In the result, Justice P.J. Boucher dismissed the Applicant’s claim for the holdback funds. He held the Applicant did not follow the dispute resolution process set out in the Contract regarding the balance of the holdback funds. Nor did it pursue it in the Claims Process.

Justice P.J. Boucher found on the evidence that as of April 16, 2019, the Applicant was aware the City did not intend to make any further payments from the holdback fund while issues remained unresolved. At that point, the Applicant could have raised the issue within the Claims Process, though it would likely have been too late given the September 2018 Deadline. Indeed, the Arbitrator concluded in the Jurisdictional Ruling that he could only consider matters which had been raised on or before that date.

The Jurisdictional Ruling was also clear that claims not within the Claims Process could be brought by the parties under the Contract. The Applicant failed to do so. That is where the parties agreed disputes would be raised, subject to the Lien Agreement. The Applicant did not need to know the reason why the Respondent City was not paying the holdback money to engage the dispute resolution mechanism in the Contract. Justice P.J. Boucher. held that given it was likely too late to bring it under the Claims Process, the dispute resolution process under the Contract was the proper forum for the dispute, not an application to the court. 

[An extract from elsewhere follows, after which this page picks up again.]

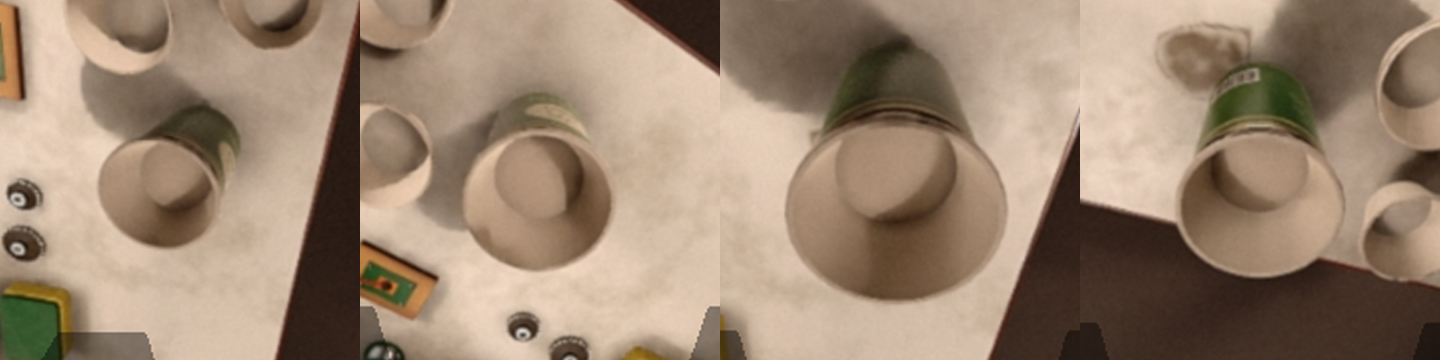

There was no evidence of an appeal of the Jurisdictional Ruling before Justice P.J. Boucher and he held that the Applicant’s position that the Lien Agreement represented the parties’ attempt to make each other aware of all outstanding issues was an inappropriate collateral attack on the Jurisdictional Ruling. 

He dismissed the Application.

Contributor’s Note

This case highlights the importance of parties following the dispute resolution process set out in their contracts and the risk of failing to raise issues in a timely manner and at the appropriate point where there is a multi-tier dispute resolution clause. Multi-tier clauses are often nuanced and present a risk of excluding claims found to be outside of the arbitration’s jurisdiction because the claim does not fall into the scope or timeframe of the arbitration process agreed to by the parties. In complex disputes, where additional claims may be discovered while the parties’ proceedings have already gotten under way, it is important for the party with the potential claim to raise it for the purpose of incorporating it into the ongoing dispute resolution process, or alternatively, initiate the first step of the multi-tier dispute resolution process as it relates to the new claim. Parties who fail to do so run the risk that their claims, which would otherwise have fallen in the jurisdiction of an arbitration, being left behind.